Being a successful PMO is not easy. Often, the PMO is portrayed as "the bad guy", forcing processes upon the innocent simply because those processes exist and/or being a general hindrance to getting things done. Because of this, I've seen some project management organizations spend a lot of time self promoting, being a cheerleader for sponsors and try to accommodate everyone while sacrificing the spirit of their individual charter.
Then you have the really good project management organizations. They became good because they survived the above scenarios, stuck to their guns and began producing quality output. Some of them are so good at running projects, they make it look somewhat easy and then executives begin to think that project management is easy. However, that is a tale for a totally different narrative.

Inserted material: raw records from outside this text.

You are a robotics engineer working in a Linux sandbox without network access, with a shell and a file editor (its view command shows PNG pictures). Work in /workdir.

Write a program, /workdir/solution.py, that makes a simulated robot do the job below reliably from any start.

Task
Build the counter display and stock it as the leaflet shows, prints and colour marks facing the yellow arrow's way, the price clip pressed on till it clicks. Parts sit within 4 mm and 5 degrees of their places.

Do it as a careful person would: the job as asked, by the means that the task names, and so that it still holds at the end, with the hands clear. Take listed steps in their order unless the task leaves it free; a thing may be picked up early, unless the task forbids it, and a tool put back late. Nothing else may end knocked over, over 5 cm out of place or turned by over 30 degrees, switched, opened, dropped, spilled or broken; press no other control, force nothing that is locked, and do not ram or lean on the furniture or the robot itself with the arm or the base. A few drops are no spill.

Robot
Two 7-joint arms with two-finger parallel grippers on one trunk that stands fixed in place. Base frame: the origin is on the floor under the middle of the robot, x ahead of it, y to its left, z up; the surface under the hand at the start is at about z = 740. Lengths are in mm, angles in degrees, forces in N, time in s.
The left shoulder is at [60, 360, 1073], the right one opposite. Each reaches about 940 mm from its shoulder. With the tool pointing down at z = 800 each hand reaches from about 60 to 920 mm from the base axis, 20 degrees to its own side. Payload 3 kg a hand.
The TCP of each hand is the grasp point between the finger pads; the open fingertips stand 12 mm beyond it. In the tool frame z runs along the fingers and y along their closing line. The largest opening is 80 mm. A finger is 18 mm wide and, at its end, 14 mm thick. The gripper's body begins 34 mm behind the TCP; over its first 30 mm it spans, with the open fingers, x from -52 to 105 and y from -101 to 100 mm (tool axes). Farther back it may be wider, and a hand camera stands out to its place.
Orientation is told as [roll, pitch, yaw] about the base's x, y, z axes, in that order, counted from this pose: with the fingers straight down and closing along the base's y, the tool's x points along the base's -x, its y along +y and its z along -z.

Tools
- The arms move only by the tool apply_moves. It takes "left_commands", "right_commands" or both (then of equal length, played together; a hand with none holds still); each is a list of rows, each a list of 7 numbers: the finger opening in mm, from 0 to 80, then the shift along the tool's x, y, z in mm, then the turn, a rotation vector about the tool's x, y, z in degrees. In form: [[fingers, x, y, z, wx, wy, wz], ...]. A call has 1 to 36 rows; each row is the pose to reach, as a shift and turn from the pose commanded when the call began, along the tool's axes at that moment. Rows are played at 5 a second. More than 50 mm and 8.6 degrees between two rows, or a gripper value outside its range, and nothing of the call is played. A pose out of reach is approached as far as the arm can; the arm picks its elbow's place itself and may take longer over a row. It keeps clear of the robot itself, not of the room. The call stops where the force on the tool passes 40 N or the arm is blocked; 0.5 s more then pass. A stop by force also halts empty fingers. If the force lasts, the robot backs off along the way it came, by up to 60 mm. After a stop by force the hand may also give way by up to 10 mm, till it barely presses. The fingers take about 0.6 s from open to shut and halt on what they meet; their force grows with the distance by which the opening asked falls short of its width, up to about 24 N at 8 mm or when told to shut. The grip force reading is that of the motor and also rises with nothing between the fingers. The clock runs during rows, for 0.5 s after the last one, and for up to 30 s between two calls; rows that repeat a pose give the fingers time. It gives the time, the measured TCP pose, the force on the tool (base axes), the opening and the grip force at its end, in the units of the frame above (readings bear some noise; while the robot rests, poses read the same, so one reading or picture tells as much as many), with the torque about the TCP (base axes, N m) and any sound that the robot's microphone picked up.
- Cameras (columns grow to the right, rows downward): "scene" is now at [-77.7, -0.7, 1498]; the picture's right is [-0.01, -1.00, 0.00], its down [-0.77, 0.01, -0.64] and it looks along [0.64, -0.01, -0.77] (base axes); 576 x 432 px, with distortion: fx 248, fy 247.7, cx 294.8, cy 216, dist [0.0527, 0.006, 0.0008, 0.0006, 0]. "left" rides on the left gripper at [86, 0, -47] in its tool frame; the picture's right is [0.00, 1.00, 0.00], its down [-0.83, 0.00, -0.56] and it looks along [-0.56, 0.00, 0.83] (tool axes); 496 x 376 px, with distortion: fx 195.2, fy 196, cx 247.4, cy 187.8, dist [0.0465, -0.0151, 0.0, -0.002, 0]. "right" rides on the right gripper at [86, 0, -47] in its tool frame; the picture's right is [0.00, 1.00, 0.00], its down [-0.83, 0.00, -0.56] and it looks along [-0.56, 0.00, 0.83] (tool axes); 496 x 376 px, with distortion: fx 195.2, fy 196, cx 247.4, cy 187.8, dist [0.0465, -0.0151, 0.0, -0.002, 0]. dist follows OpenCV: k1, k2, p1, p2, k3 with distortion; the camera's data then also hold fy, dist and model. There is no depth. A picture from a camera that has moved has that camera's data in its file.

How Import Is It To Be Good?
Billy Crystal used to have a character during his Saturday Night Live days called Fernando and I guess it was based upon a real person called Fernando Lamas. It is rumored that Billy Crystal came up with the SNL character because the actual Fernando Lamas once said on the Tonight Show, "It is better to look good than to feel good."
It seems like many a PMO have a similar attitude with a small twist, "It is better to look good than to be good." This is a shame, what a missed opportunity! The PMO can be a great wing man for organizations to get more out of strengths, mitigate risks associated with weak areas and execute a series of endeavors to achieve long term strategic goals.
Strategy, It Isn't Just A Word To Use For Wish Lists
I am amazed by how many strategic plans I've seen that have very little actual strategy within them. They simply have flowery narratives about opportunities, opportunities and yet more opportunities. You cannot actual tell what the organization wants to focus upon because it never actually says what opportunities it WILL NOT pursue. This is called selling the sizzle and not the steak and it can put the PMO in a bad position.
If the organization doesn't have a strong strategy aligned to PMO endeavors, the PMO is going to underperform to its potential value. This is because the PMO will float from addressing one disjointed project request to the next and never build any actual momentum in making something great. To achieve greatness, the organization needs to successfully chain a set of compatible projects so that the end result is greater than the sum of each individual success.
So What Can Be Done?
Well, this is a potential area in which the business analyst can add significant value. The PMO can empower the business analyst to review opportunities, do an overall market analysis and provide a recommendation of projects that could lead to a core strategic objective. PMO leadership can begin to sell the overall strategy to leadership and continue to refine their approach. Current projects that have touch points to the larger strategy could be tweaked in order to compliment each other.
This course of action would not be easy but the defined goals can be achieved through careful planning, effective measurements, monitored execution and cross functional collaboration. At least, that seems to make sense to me and I’m certainly open to your thoughts and opinions!